La incontinencia verbal daña la buena fama ajena, destruye la reputación del que la practica, deshace vínculos, levanta muros y siembra enemistades duraderas. Es una de las plagas del siglo XXI. No es que antes no existiese pero, ahora, gracias a las nuevas tecnologías, se ha convertido en pandemia devastadora. A tiro de clic en el ordenador, la gente la suelta cuadradas… y luego ya no tiene remedio.
La incontinencia verbal es admisible hasta cierto punto en los muy jóvenes y los muy mayores. Ocurre con la boca lo que con algunos esfínteres, que a esas edades resultan difíciles de controlar. Tampoco hay que confundir la incontinencia verbal con el calentón de boca. El primero es al segundo lo que la viruela al sarpullido. ¿A quién no se le ha calentado la boca alguna vez? Ante los calentones de boca conviene ser tolerantes. No así con los incontinentes verbales, porque se crecen.

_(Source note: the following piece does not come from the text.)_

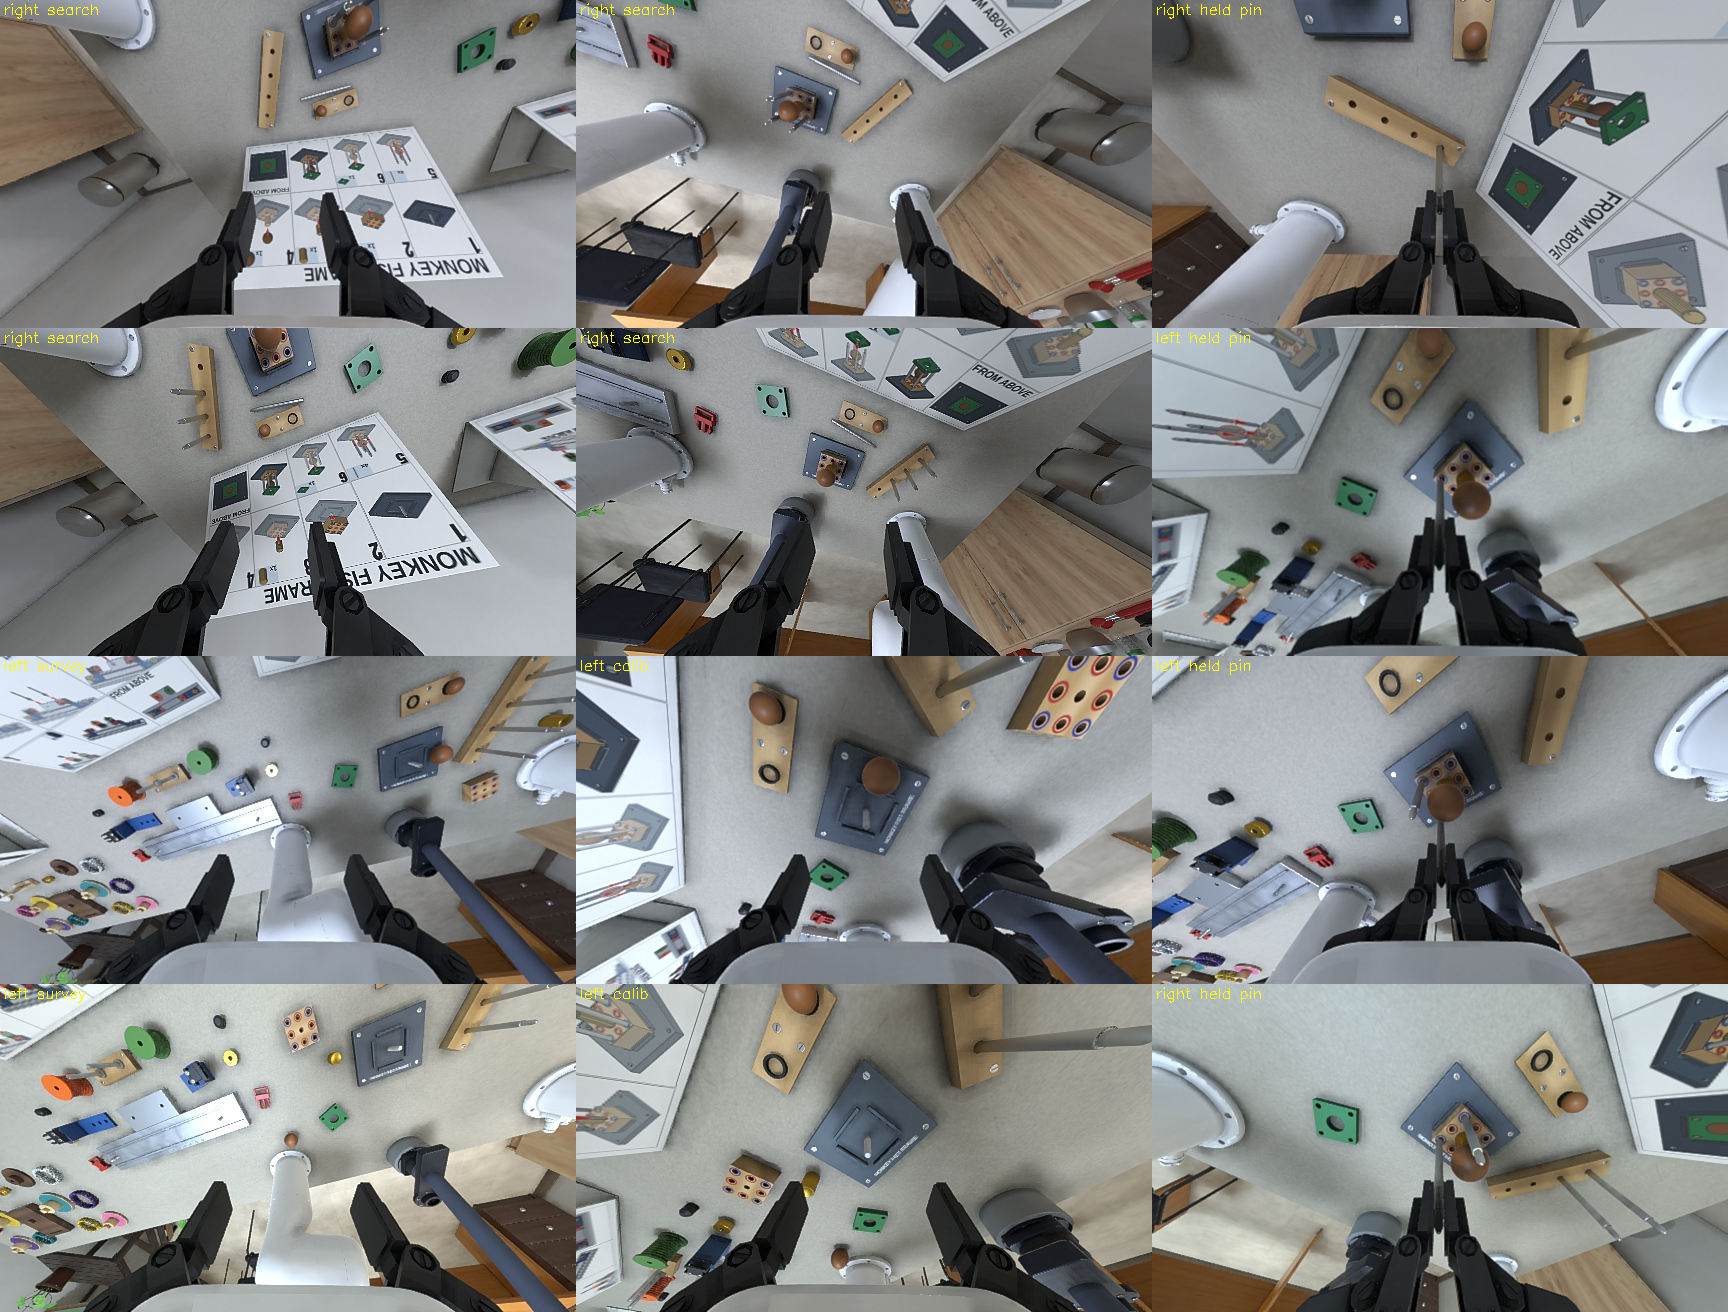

Sobre todo, no hay que reírles las gracias ni darles cancha, aunque sólo sea porque eso les empuja más al abismo.
La incontinencia verbal da pie a la soberbia propia. Enciende también la ira ajena. Como no está uno de los pecados capitales cristianos, no se redime con el simple arrepentimiento. Tampoco alcanza casi nunca el perdón. No existe vacuna pero sí, al menos, medidas profilácticas para precaverse contra ella. La mesura es una. La segunda lo que decía Napoleón: cuando creas que te han ofendido, aguarda.
También recordar los viejos refranes, convertidos en este caso en recetas de la abuela: En boca cerrada, no entran moscas.